If you were mapping out the course of Richard Conlin’s life – from professional golfer to accountant – a call to the priesthood wouldn’t seem to be on the horizon.

But before a small gathering of loved ones and hundreds of livestream viewers, Father Richard Conlin was ordained to the priesthood Dec. 11 at Holy Rosary Cathedral.

“As the years of my life went on, there was probably not a single person in the whole world that would believe that I would become a priest,” said Father Conlin during his first Mass Dec. 12.

While playing golf on Canada’s national team or in his “darkest days,” when he could be found partying at a university in California, “there was not a person in the whole university that would ever have thought that I would become a priest.”

But while all others may not have seen a higher calling on his life, Father Conlin said two women in his life had remained hopeful: his mother, and Mary, Mother of God.

“When I was a baby, my mother consecrated me to Mary, and Mary set me apart at that moment to become a priest,” he said Dec. 12, the Feast of Our Lady of Guadalupe.

He said celebrating his first Mass as a priest on the Feast of Our Lady of Guadalupe was no coincidence.

Thirteen years ago, his mother was diagnosed with Stage 4 cancer. Upon receiving the difficult news, she went to church to appeal to God and opened her prayer book to a random page. On it was an image of Our Lady of Guadalupe with her words to St. Juan Diego: “Let not your heart be disturbed. Do not fear that sickness nor any other sickness or anguish. Am I not here? Who is your Mother? Are you not under my protection? Am I not your health? Are you not happily within my fold? What else do you wish? Do not grieve nor be disturbed by anything.”

That moment strengthened her faith in a dramatic way. Inspired, she remained hopeful for her son Richard, who described his story as akin to the Prodigal Son. Then one year, as her birthday present, she asked him to go to confession.

He did as asked. After 30 minutes of kneeling, confessing his sins, and hearing that he was forgiven, he felt the darkness of his sins “wiped away.”

Feeling as though his heart was “on fire,” he was inspired to go to Mass at his family’s parish, St. Joseph the Worker in Richmond, and receive Communion. So began a life-changing journey toward the priesthood.

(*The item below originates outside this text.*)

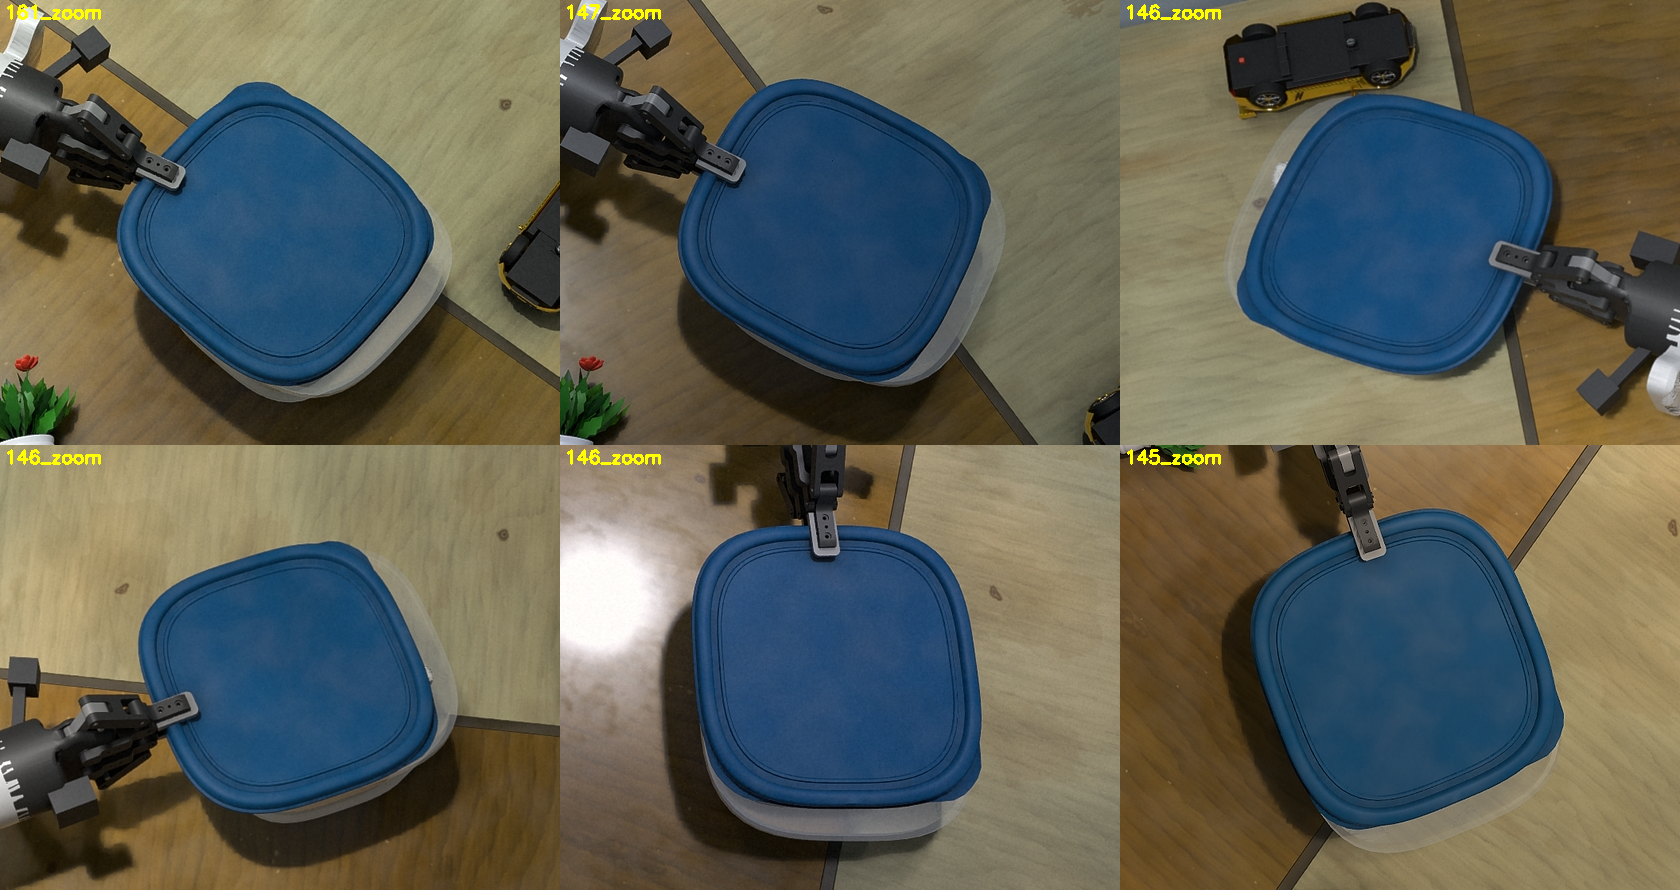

“Our Lady of Guadalupe, the words that she spoke, were so profound to my mother that she became the instrument for our mother Mary to bring me hope,” he said.

After finding he desired to spend time in an adoration chapel more than going to work at KPMG or spending time with his girlfriend, he entered the seminary. He was ordained a transitional deacon in Dec. 2019 and served at Christ the Redeemer and Corpus Christi parishes.

Now as an assistant pastor at Corpus Christi, he serves alongside pastor Father Bruce-John Hamilton, co-incidentally also a former sportsman: his basketball team from the University of Victoria, the Vikings, was inducted into the B.C. Sports Hall of Fame this year.

Archbishop J. Michael Miller called Father Conlin’s priestly ordination a “great blessing to the archdiocese.”

“Ordination is a precious gift of God to his Church and of the priest to his Lord,” he said. “Richard, live your priestly life as a gift, a gift to be given back to the Lord and to his people, for whom you are to be a shepherd.”

He also urged him in “every circumstance” to look toward Our Lady of Guadalupe, a major player in his vocation story thus far.

“She is the mother of your priesthood,” he said. “As she said to the servants of the wedding of Cana, Mary repeats to you as her priest: ‘Do whatever he [Jesus] tells you.’”

Speaking before few people (including his mother) at Holy Rosary Cathedral and more than 700 livestream viewers, Father Conlin called his ordination the beginning of his life as a “father.”

“I look forward to being with my sons and daughters and sharing this great gift that I’ve been given from Jesus. I ask you to pray for me, that I may live out this vocation as a father to so many people out there that need a message of hope, a message of the goodness of God during these times,” he said.

“I look forward to being your ‘father’ for many years to come.”

The video of his ordination has so far been viewed 3,400 times on YouTube; 2,300 were unique viewers, far surpassing the maximum seating capacity of 700 at Holy Rosary Cathedral.